Seu avô, João Bertussi, ferreiro, ajudou na construção e nos rebites da centenária ponte de Feliz, retratada no episódio 5 de Gema, sobre a bandinha Goela Seca. O pai, Fioravante Bertussi, aprendeu clarinete na escola de música, em seguida se torna o maestro da banda da Criúva. Em Vacaria, fez trilha sonora para filmes de cinema mudo. Em uma época na qual ainda nem se falava sobre inovação, construiu sozinho uma pequena usina hidrelétrica em um riacho da propriedade. Se na história da humanidade a descoberta do fogo foi uma curva, a chegada da eletricidade para as bandas da Criúva foi a curva e a própria estrada para os Bertussi.
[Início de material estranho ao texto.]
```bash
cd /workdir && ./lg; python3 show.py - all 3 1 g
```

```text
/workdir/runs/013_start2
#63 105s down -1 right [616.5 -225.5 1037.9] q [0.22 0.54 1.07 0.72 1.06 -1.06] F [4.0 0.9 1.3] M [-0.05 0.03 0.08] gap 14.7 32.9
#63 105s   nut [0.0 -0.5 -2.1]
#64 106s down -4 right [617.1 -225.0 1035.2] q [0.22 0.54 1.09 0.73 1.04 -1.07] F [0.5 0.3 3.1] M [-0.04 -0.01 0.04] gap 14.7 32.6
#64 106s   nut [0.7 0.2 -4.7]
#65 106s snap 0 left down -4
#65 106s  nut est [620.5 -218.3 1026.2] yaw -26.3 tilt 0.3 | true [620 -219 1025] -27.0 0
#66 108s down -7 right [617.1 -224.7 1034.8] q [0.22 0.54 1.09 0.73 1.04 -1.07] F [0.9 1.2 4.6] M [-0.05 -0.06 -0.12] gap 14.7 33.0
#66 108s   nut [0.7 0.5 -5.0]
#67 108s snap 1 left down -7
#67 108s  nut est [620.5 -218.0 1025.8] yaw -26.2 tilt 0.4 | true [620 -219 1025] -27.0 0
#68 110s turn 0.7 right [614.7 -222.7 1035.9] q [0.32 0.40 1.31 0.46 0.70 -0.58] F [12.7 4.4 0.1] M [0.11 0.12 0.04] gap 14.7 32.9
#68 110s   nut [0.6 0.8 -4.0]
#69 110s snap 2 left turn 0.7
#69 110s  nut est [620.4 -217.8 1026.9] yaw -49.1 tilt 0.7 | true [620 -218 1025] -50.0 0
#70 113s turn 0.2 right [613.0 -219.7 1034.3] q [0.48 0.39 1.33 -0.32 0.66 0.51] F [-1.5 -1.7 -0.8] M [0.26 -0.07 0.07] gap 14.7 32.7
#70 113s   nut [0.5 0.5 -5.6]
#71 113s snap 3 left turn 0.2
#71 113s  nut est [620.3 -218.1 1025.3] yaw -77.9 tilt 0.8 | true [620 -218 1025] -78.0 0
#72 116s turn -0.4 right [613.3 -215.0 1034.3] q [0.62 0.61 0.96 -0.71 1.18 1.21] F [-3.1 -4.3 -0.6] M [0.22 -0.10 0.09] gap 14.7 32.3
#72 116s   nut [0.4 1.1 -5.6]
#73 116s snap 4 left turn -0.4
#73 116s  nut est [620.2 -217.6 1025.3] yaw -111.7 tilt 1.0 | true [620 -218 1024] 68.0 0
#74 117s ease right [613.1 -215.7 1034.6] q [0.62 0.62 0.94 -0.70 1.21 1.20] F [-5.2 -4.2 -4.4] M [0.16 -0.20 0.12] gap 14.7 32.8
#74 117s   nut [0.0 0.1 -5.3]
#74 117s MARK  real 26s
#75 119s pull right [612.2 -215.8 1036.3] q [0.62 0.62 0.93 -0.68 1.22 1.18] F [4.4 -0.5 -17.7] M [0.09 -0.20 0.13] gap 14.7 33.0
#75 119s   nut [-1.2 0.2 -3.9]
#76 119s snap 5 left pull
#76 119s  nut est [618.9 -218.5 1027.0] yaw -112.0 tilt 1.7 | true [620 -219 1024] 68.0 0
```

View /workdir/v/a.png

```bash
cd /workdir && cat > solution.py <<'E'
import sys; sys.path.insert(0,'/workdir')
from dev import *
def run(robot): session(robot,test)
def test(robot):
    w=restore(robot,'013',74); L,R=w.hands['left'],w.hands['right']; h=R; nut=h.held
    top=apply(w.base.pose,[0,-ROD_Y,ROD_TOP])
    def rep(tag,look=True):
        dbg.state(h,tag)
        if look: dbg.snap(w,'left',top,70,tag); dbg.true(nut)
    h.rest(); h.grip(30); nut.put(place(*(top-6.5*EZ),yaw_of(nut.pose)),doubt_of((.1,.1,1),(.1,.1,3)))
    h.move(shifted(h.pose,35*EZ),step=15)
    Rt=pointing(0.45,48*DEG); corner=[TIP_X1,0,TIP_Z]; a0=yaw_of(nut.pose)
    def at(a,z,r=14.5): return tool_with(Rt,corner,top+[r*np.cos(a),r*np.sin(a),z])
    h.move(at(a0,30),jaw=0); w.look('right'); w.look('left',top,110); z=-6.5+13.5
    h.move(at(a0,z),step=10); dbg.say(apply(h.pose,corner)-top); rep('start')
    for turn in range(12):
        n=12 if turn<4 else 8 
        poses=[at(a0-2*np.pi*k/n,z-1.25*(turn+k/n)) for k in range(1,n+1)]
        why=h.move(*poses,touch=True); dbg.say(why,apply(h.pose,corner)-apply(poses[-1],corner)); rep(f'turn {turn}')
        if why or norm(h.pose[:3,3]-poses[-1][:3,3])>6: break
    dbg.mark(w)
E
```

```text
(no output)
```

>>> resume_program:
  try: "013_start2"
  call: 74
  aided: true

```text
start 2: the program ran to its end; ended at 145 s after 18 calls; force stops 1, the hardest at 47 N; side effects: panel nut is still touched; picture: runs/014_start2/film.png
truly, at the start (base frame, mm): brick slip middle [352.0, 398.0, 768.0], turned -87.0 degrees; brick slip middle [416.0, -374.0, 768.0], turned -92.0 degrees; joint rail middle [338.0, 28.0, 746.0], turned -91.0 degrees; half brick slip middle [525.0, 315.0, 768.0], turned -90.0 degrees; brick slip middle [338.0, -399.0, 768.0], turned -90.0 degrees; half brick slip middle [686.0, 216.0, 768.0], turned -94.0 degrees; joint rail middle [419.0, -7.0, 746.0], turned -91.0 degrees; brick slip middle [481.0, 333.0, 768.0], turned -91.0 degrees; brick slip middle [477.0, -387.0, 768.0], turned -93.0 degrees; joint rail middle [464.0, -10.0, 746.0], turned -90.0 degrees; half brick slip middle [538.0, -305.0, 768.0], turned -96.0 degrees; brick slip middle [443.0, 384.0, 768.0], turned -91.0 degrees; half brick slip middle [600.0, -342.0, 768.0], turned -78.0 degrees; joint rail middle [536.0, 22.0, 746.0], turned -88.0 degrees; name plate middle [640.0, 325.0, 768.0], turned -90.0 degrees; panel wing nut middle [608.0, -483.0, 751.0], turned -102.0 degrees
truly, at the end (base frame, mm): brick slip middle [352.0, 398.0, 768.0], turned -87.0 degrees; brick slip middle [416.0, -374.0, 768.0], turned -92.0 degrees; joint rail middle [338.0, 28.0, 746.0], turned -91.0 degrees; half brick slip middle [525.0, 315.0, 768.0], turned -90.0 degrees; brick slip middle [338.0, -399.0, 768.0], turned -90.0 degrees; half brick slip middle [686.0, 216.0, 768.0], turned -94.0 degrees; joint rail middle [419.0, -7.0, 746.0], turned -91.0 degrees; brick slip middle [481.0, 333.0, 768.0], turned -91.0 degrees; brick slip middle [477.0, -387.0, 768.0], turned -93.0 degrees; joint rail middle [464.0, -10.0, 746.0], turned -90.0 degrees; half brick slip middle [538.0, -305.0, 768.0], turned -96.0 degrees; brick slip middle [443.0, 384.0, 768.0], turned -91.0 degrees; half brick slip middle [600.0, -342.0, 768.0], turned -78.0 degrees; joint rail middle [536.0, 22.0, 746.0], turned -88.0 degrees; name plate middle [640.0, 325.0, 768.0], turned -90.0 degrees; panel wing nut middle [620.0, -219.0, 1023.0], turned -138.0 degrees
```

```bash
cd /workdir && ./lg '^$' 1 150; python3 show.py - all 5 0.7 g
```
Com a luz elétrica, o rádio. Com o rádio e suas ondas, outras sonoridades. Com estas sonoridades, uma revolução em seus pontos de vista. Pai e filhos juntos, formando o conjunto ‘Dois Purungos Acoierados’. Em sua formação inicial, Fioravante Bertussi no clarinete, Honeyde na gaita-piano, Valmor (que não queria fazer parte do grupo e apenas dançar) na bateria, Wilson no clarinete e depois no saxofone, e o mais jovem de todos, Adelar, no pandeiro. Tocavam choro e um tal de ‘samba campeiro’, que anos depois passou a ser chamado ‘vaneirão’.
Tempos depois o grupo se desfez, permanecendo na música apenas os irmãos Honeyde e Adelar, assim passando a serem chamados por ‘Irmãos Bertussi’. Tocavam por tudo, duas gaitas amplificadas por um amplificador transistorizado, que segue exposto lá na Mulada. Enquanto dupla, foram para São Paulo e participaram do programa de rádio de Raul Torres, o ‘chefão dos caipiras’. Foram um fenômeno!
No Rio de Janeiro, se tornaram muito amigos de Sivuca e de Luiz Gonzaga. Este, inclusive, é marca a história dos Bertussi em dois momentos. O primeiro, contador por Adelar, está marcado para sempre nas paredas da Mulada: ‘em 23/09/64 cantou neste galpão o Rei do Baião e rei da simpatia do Brasil, Luiz Gonzaga. Aos Bertussi a minha gratidão, Luiz Gonzaga (Véio Macho)’. O segundo, o que aí já pode apenas lorota, diz que Adelar Bertussi, responsável pela inclusão da bateria na música regional gaúcha de baile, teve esta ideia após saber que Gonzagão é quem havia inventado o terno de forró. Em sua cabeça, se Luiz Gonzaga tinha inserido o triângulo, ele poderia também incluir algum instrumento!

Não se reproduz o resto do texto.